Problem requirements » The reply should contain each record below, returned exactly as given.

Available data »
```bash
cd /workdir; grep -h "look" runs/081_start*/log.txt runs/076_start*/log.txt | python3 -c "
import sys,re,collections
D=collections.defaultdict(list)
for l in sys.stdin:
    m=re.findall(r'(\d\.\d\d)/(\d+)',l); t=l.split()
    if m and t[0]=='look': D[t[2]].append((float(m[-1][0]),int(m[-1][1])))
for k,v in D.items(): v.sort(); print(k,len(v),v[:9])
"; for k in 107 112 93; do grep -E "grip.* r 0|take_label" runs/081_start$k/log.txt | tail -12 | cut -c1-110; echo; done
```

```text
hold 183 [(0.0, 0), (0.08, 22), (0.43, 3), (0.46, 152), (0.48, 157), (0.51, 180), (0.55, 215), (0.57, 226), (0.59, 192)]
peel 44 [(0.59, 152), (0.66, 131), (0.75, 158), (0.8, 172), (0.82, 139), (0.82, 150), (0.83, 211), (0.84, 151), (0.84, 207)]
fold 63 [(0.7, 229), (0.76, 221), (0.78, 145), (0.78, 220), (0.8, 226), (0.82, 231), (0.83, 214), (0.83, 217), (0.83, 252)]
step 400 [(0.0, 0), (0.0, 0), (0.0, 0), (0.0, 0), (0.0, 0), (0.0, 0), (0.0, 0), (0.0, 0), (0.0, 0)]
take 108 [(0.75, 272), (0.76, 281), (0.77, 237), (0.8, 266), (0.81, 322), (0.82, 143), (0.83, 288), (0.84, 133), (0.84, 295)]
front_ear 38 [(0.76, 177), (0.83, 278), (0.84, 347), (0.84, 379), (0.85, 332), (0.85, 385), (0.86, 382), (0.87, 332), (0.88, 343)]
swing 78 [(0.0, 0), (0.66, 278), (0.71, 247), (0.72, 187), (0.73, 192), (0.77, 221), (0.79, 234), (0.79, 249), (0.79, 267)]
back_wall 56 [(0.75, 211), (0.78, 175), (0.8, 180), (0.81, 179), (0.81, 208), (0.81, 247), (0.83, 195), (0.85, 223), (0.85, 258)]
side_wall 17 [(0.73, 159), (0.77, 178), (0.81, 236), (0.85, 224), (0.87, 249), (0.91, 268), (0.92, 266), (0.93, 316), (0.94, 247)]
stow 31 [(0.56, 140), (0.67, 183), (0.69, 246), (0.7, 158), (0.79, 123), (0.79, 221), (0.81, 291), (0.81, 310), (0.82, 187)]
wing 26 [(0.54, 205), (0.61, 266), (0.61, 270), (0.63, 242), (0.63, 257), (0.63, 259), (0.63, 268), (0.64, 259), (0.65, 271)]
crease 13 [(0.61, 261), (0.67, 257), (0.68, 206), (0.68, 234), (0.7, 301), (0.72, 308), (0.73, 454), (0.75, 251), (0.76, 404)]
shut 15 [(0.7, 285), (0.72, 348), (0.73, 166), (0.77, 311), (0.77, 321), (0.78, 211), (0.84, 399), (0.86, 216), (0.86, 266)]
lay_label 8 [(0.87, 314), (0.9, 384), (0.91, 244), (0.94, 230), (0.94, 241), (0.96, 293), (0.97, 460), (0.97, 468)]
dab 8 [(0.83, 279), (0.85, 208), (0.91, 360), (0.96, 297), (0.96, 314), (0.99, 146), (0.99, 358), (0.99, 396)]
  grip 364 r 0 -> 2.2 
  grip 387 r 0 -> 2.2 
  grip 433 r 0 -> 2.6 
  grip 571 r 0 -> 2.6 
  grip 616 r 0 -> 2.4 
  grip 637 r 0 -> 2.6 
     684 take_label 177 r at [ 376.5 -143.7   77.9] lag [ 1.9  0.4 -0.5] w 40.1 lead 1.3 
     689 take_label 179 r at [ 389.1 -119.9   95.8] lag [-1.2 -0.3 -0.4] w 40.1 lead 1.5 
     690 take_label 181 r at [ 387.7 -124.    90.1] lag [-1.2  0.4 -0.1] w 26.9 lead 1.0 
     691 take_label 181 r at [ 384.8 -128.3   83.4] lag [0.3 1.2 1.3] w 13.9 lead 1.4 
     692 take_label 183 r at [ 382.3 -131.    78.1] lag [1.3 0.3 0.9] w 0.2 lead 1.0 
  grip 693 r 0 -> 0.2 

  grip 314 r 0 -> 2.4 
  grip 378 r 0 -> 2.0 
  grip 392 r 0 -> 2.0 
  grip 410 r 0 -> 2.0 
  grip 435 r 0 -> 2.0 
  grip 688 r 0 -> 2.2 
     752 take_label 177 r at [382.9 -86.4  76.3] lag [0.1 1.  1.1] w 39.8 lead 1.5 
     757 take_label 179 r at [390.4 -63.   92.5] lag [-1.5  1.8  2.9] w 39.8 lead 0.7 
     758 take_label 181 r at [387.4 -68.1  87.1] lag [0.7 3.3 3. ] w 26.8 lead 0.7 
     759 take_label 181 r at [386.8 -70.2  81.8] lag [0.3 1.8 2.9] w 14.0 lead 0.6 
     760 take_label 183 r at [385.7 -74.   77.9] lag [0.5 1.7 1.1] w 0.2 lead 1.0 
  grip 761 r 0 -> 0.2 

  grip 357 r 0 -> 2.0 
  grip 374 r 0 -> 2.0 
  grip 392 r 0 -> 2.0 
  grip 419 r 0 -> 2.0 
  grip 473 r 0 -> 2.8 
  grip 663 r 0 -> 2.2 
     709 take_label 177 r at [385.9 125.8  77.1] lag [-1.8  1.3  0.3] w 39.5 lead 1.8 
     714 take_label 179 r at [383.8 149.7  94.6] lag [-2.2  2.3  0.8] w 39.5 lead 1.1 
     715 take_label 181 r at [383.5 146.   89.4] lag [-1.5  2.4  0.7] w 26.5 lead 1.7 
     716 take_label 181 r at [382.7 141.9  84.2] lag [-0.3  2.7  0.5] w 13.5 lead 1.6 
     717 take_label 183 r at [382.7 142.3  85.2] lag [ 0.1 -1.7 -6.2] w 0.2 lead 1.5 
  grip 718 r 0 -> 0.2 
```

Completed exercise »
```bash
cd /workdir; grep -h "look" runs/081_start*/log.txt runs/076_start*/log.txt | python3 -c "
import sys,re,collections
D=collections.defaultdict(list)
for l in sys.stdin:
    m=re.findall(r'(\d\.\d\d)/(\d+)',l); t=l.split()
    if m and t[0]=='look': D[t[2]].append((float(m[-1][0]),int(m[-1][1])))
for k,v in D.items(): v.sort(); print(k,len(v),v[:9])
"; for k in 107 112 93; do grep -E "grip.* r 0|take_label" runs/081_start$k/log.txt | tail -12 | cut -c1-110; echo; done
```

```text
hold 183 [(0.0, 0), (0.08, 22), (0.43, 3), (0.46, 152), (0.48, 157), (0.51, 180), (0.55, 215), (0.57, 226), (0.59, 192)]
peel 44 [(0.59, 152), (0.66, 131), (0.75, 158), (0.8, 172), (0.82, 139), (0.82, 150), (0.83, 211), (0.84, 151), (0.84, 207)]
fold 63 [(0.7, 229), (0.76, 221), (0.78, 145), (0.78, 220), (0.8, 226), (0.82, 231), (0.83, 214), (0.83, 217), (0.83, 252)]
step 400 [(0.0, 0), (0.0, 0), (0.0, 0), (0.0, 0), (0.0, 0), (0.0, 0), (0.0, 0), (0.0, 0), (0.0, 0)]
take 108 [(0.75, 272), (0.76, 281), (0.77, 237), (0.8, 266), (0.81, 322), (0.82, 143), (0.83, 288), (0.84, 133), (0.84, 295)]
front_ear 38 [(0.76, 177), (0.83, 278), (0.84, 347), (0.84, 379), (0.85, 332), (0.85, 385), (0.86, 382), (0.87, 332), (0.88, 343)]
swing 78 [(0.0, 0), (0.66, 278), (0.71, 247), (0.72, 187), (0.73, 192), (0.77, 221), (0.79, 234), (0.79, 249), (0.79, 267)]
back_wall 56 [(0.75, 211), (0.78, 175), (0.8, 180), (0.81, 179), (0.81, 208), (0.81, 247), (0.83, 195), (0.85, 223), (0.85, 258)]
side_wall 17 [(0.73, 159), (0.77, 178), (0.81, 236), (0.85, 224), (0.87, 249), (0.91, 268), (0.92, 266), (0.93, 316), (0.94, 247)]
stow 31 [(0.56, 140), (0.67, 183), (0.69, 246), (0.7, 158), (0.79, 123), (0.79, 221), (0.81, 291), (0.81, 310), (0.82, 187)]
wing 26 [(0.54, 205), (0.61, 266), (0.61, 270), (0.63, 242), (0.63, 257), (0.63, 259), (0.63, 268), (0.64, 259), (0.65, 271)]
crease 13 [(0.61, 261), (0.67, 257), (0.68, 206), (0.68, 234), (0.7, 301), (0.72, 308), (0.73, 454), (0.75, 251), (0.76, 404)]
shut 15 [(0.7, 285), (0.72, 348), (0.73, 166), (0.77, 311), (0.77, 321), (0.78, 211), (0.84, 399), (0.86, 216), (0.86, 266)]
lay_label 8 [(0.87, 314), (0.9, 384), (0.91, 244), (0.94, 230), (0.94, 241), (0.96, 293), (0.97, 460), (0.97, 468)]
dab 8 [(0.83, 279), (0.85, 208), (0.91, 360), (0.96, 297), (0.96, 314), (0.99, 146), (0.99, 358), (0.99, 396)]
  grip 364 r 0 -> 2.2 
  grip 387 r 0 -> 2.2 
  grip 433 r 0 -> 2.6 
  grip 571 r 0 -> 2.6 
  grip 616 r 0 -> 2.4 
  grip 637 r 0 -> 2.6 
     684 take_label 177 r at [ 376.5 -143.7   77.9] lag [ 1.9  0.4 -0.5] w 40.1 lead 1.3 
     689 take_label 179 r at [ 389.1 -119.9   95.8] lag [-1.2 -0.3 -0.4] w 40.1 lead 1.5 
     690 take_label 181 r at [ 387.7 -124.    90.1] lag [-1.2  0.4 -0.1] w 26.9 lead 1.0 
     691 take_label 181 r at [ 384.8 -128.3   83.4] lag [0.3 1.2 1.3] w 13.9 lead 1.4 
     692 take_label 183 r at [ 382.3 -131.    78.1] lag [1.3 0.3 0.9] w 0.2 lead 1.0 
  grip 693 r 0 -> 0.2 

  grip 314 r 0 -> 2.4 
  grip 378 r 0 -> 2.0 
  grip 392 r 0 -> 2.0 
  grip 410 r 0 -> 2.0 
  grip 435 r 0 -> 2.0 
  grip 688 r 0 -> 2.2 
     752 take_label 177 r at [382.9 -86.4  76.3] lag [0.1 1.  1.1] w 39.8 lead 1.5 
     757 take_label 179 r at [390.4 -63.   92.5] lag [-1.5  1.8  2.9] w 39.8 lead 0.7 
     758 take_label 181 r at [387.4 -68.1  87.1] lag [0.7 3.3 3. ] w 26.8 lead 0.7 
     759 take_label 181 r at [386.8 -70.2  81.8] lag [0.3 1.8 2.9] w 14.0 lead 0.6 
     760 take_label 183 r at [385.7 -74.   77.9] lag [0.5 1.7 1.1] w 0.2 lead 1.0 
  grip 761 r 0 -> 0.2 

  grip 357 r 0 -> 2.0 
  grip 374 r 0 -> 2.0 
  grip 392 r 0 -> 2.0 
  grip 419 r 0 -> 2.0 
  grip 473 r 0 -> 2.8 
  grip 663 r 0 -> 2.2 
     709 take_label 177 r at [385.9 125.8  77.1] lag [-1.8  1.3  0.3] w 39.5 lead 1.8 
     714 take_label 179 r at [383.8 149.7  94.6] lag [-2.2  2.3  0.8] w 39.5 lead 1.1 
     715 take_label 181 r at [383.5 146.   89.4] lag [-1.5  2.4  0.7] w 26.5 lead 1.7 
     716 take_label 181 r at [382.7 141.9  84.2] lag [-0.3  2.7  0.5] w 13.5 lead 1.6 
     717 take_label 183 r at [382.7 142.3  85.2] lag [ 0.1 -1.7 -6.2] w 0.2 lead 1.5 
  grip 718 r 0 -> 0.2 
```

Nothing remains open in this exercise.